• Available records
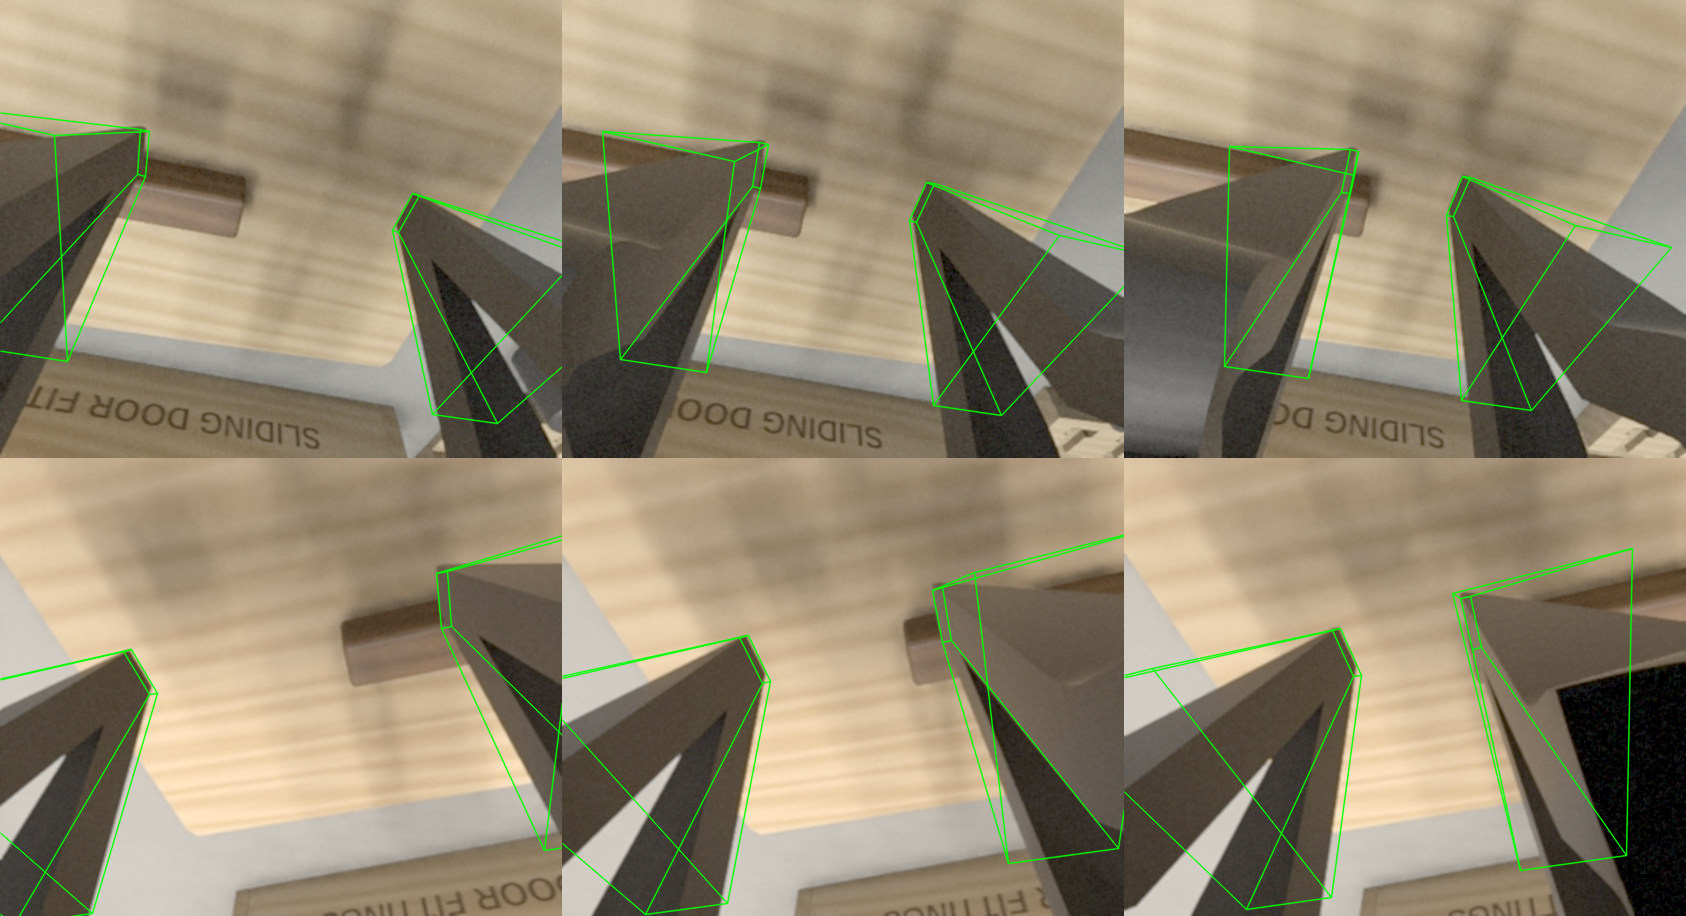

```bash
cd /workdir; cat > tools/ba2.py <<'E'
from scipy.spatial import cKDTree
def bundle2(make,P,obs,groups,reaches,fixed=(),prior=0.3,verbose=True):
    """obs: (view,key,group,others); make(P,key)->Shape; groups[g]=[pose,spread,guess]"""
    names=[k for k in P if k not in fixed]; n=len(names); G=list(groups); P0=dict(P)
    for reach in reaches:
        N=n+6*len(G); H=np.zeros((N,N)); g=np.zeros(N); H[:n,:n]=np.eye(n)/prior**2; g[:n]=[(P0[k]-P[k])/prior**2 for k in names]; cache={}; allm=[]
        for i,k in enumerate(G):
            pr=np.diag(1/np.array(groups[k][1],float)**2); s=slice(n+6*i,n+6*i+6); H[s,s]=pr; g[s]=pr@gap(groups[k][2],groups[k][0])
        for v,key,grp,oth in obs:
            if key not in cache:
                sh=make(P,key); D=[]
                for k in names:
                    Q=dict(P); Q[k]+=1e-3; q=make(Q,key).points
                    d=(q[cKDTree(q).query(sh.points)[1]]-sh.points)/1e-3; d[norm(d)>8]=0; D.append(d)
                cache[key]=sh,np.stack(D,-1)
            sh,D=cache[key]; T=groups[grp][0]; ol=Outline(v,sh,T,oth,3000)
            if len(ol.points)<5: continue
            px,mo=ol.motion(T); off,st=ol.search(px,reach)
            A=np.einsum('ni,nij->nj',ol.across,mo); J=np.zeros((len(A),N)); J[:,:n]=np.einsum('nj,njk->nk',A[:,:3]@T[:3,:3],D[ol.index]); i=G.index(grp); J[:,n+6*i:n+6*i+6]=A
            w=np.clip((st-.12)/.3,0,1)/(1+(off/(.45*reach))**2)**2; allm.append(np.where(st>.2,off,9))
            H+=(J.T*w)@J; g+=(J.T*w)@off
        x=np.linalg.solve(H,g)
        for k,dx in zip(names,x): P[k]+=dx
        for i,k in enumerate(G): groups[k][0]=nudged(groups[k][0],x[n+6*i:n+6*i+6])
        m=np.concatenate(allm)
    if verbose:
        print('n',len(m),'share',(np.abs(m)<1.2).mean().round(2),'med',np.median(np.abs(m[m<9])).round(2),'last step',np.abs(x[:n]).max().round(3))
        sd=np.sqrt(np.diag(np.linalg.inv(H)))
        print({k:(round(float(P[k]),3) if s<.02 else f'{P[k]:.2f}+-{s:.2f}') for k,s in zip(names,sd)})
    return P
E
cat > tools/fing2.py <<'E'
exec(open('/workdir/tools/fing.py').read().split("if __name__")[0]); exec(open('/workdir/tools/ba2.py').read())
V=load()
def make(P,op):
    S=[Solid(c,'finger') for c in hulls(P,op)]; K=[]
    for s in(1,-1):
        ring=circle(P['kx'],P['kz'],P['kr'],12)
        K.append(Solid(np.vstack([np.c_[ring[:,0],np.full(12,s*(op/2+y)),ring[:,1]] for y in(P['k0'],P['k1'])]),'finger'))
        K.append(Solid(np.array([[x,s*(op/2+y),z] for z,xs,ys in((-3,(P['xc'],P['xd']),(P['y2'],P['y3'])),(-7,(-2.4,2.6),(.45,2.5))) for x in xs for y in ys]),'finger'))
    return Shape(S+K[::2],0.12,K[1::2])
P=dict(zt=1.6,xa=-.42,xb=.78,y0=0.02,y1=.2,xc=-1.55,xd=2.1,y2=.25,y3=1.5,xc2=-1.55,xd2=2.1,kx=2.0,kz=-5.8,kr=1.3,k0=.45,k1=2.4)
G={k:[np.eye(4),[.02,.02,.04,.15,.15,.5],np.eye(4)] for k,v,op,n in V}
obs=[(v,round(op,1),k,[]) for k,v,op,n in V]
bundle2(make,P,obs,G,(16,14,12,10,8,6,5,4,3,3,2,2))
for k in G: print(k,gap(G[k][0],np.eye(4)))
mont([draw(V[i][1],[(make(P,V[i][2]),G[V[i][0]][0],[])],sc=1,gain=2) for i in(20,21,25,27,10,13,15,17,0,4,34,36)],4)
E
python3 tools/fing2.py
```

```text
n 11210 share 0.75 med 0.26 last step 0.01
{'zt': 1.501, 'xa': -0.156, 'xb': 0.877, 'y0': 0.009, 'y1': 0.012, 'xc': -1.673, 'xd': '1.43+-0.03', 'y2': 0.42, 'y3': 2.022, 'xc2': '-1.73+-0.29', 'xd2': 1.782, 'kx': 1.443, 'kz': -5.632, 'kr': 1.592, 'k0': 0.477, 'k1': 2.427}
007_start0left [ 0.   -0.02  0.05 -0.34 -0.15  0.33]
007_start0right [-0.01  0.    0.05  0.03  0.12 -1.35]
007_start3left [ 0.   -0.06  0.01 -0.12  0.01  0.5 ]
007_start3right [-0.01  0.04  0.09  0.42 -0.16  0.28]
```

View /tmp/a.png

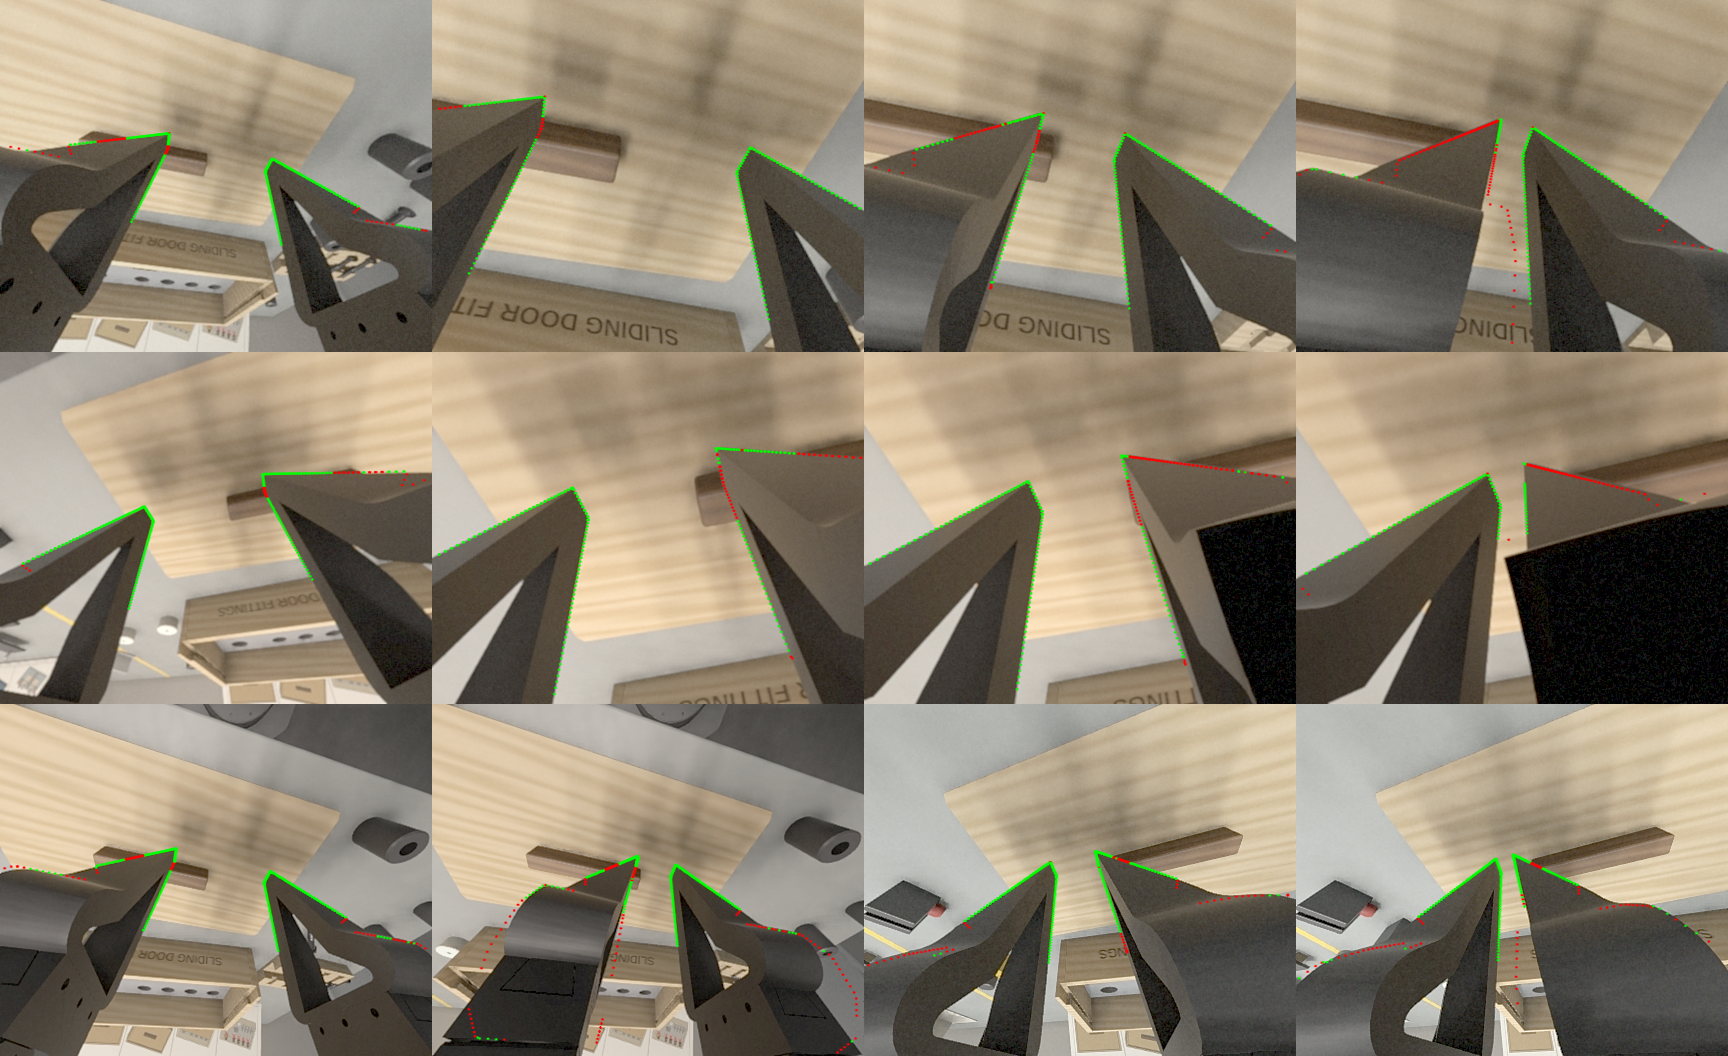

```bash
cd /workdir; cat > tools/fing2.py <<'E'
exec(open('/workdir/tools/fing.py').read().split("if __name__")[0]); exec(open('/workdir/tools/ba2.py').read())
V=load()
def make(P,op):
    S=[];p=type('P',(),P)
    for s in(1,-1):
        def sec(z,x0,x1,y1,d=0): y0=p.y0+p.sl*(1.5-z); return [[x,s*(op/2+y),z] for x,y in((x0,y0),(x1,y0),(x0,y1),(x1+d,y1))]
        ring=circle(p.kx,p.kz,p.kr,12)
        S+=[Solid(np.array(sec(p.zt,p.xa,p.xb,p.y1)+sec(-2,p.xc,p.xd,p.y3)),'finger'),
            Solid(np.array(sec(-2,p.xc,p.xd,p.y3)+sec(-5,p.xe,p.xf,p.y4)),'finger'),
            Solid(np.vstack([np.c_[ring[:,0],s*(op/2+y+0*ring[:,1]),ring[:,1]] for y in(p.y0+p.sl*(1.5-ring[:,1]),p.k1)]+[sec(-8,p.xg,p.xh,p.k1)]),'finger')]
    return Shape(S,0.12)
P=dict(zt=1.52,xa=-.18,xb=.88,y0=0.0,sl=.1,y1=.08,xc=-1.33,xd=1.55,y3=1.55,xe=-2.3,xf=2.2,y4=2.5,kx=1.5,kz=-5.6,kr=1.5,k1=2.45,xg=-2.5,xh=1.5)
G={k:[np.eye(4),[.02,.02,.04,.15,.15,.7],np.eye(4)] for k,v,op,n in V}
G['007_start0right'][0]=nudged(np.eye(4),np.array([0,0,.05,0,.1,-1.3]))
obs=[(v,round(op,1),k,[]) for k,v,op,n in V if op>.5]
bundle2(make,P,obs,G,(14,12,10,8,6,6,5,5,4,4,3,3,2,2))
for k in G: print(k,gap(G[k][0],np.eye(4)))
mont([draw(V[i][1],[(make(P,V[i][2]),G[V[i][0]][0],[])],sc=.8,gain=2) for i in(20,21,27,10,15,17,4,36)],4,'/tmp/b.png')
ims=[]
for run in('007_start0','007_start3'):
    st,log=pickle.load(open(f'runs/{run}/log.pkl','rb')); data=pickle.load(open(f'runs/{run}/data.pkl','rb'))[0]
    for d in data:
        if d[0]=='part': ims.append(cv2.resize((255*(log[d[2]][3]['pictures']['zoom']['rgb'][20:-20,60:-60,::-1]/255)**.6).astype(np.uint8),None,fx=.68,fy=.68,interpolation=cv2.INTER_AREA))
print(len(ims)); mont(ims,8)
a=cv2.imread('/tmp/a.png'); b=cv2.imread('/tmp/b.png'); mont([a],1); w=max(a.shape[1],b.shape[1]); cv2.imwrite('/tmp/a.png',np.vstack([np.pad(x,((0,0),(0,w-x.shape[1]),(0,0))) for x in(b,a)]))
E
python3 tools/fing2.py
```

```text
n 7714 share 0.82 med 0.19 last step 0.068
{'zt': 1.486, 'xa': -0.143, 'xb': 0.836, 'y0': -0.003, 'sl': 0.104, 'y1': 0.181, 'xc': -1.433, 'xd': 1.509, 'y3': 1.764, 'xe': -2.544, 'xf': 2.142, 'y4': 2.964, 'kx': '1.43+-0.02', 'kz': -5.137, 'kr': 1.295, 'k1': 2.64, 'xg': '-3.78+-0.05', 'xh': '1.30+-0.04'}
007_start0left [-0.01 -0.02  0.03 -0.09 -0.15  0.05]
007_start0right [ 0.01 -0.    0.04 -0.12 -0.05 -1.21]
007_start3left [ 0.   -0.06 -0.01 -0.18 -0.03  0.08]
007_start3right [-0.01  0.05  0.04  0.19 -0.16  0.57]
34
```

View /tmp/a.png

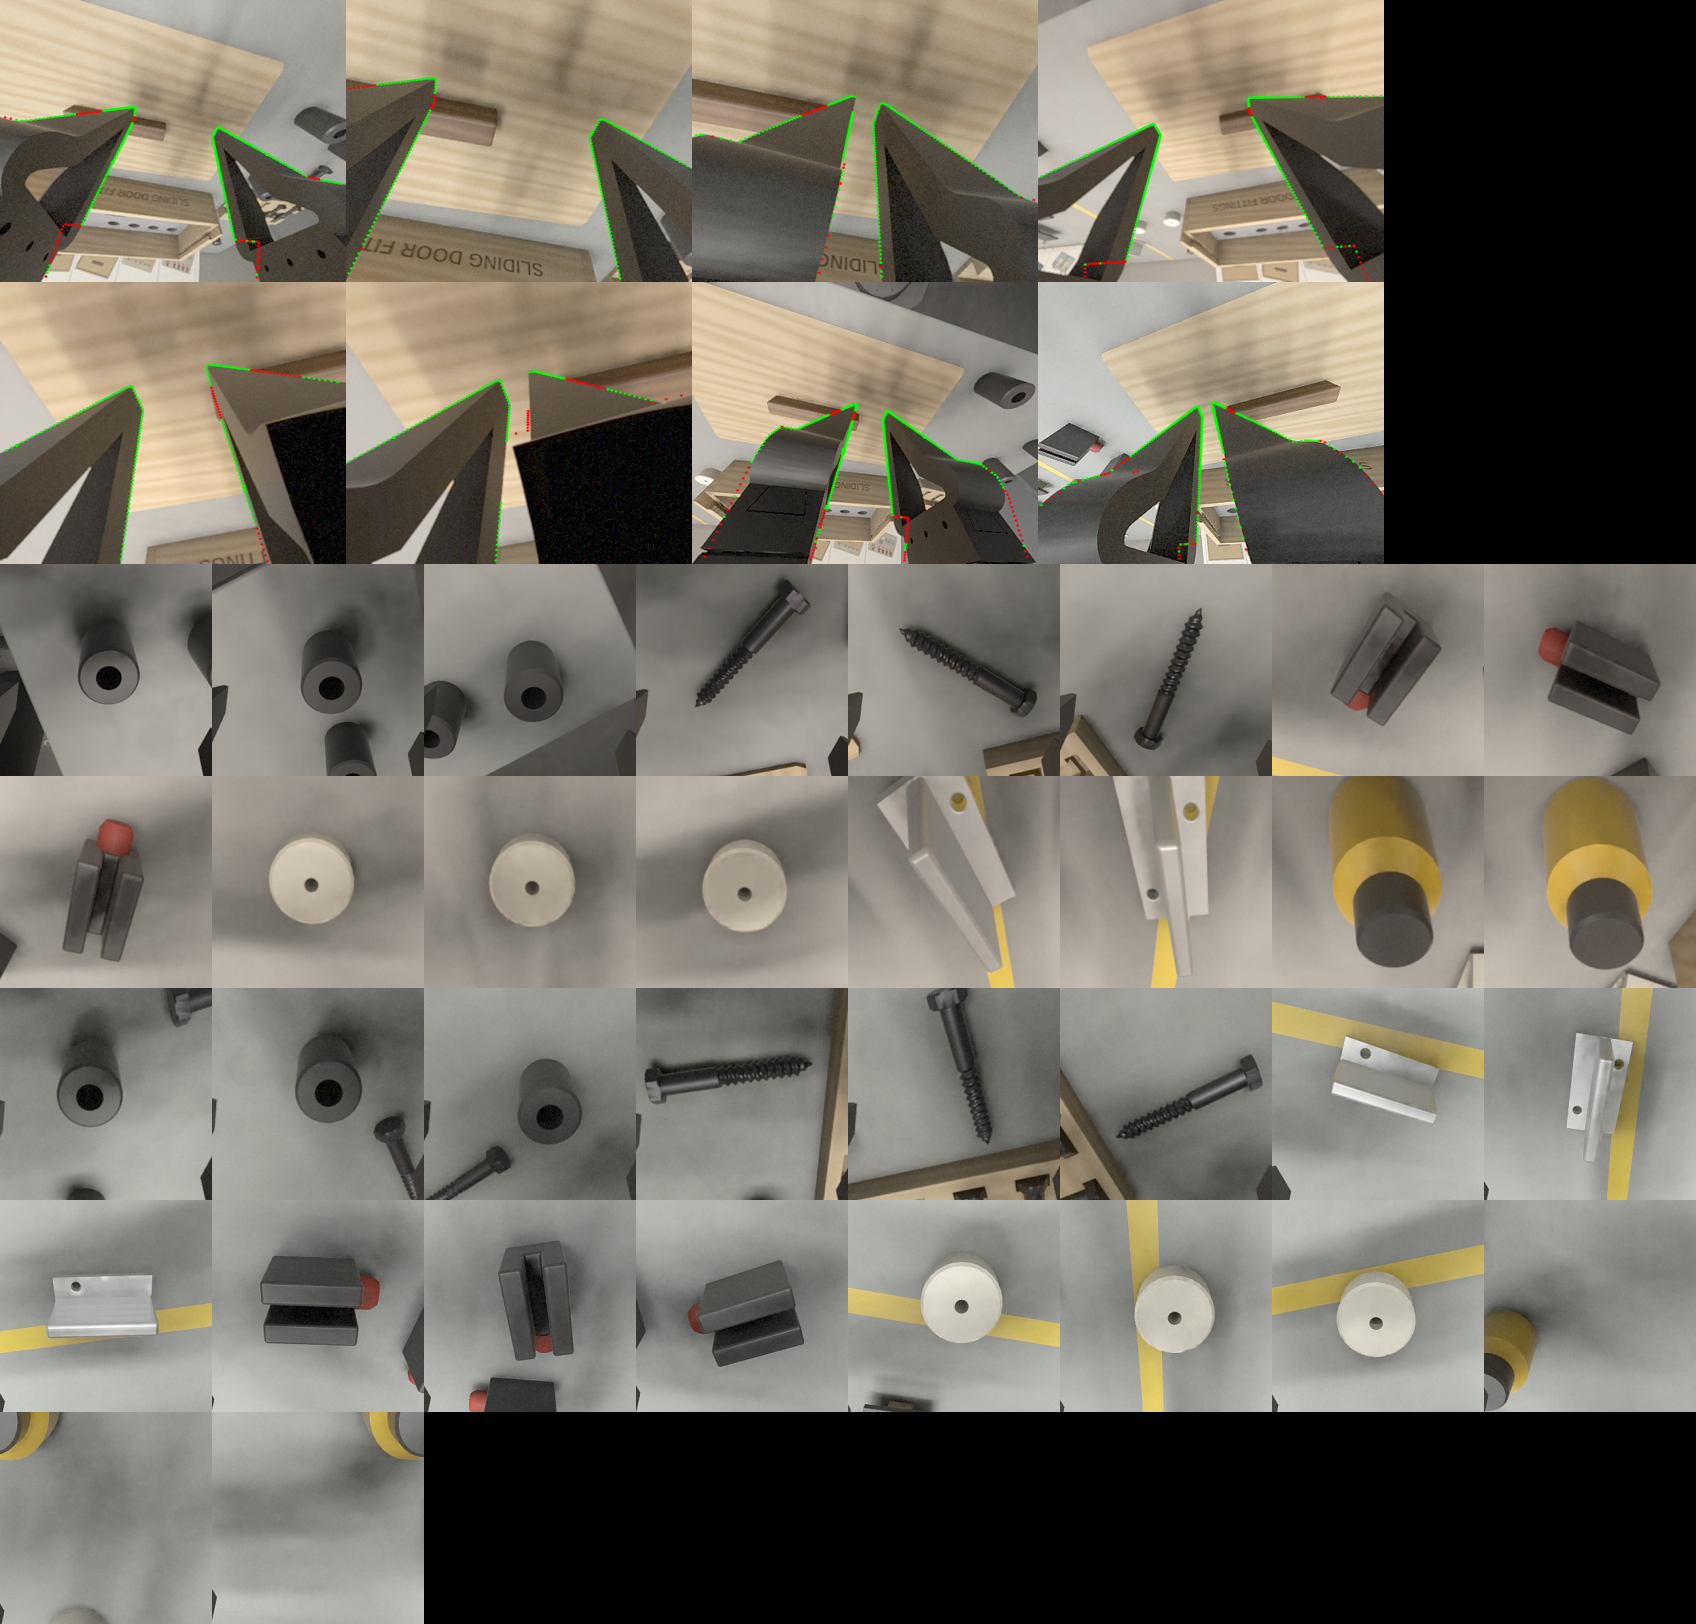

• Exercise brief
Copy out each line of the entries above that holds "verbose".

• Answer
def bundle2(make,P,obs,groups,reaches,fixed=(),prior=0.3,verbose=True):
    if verbose:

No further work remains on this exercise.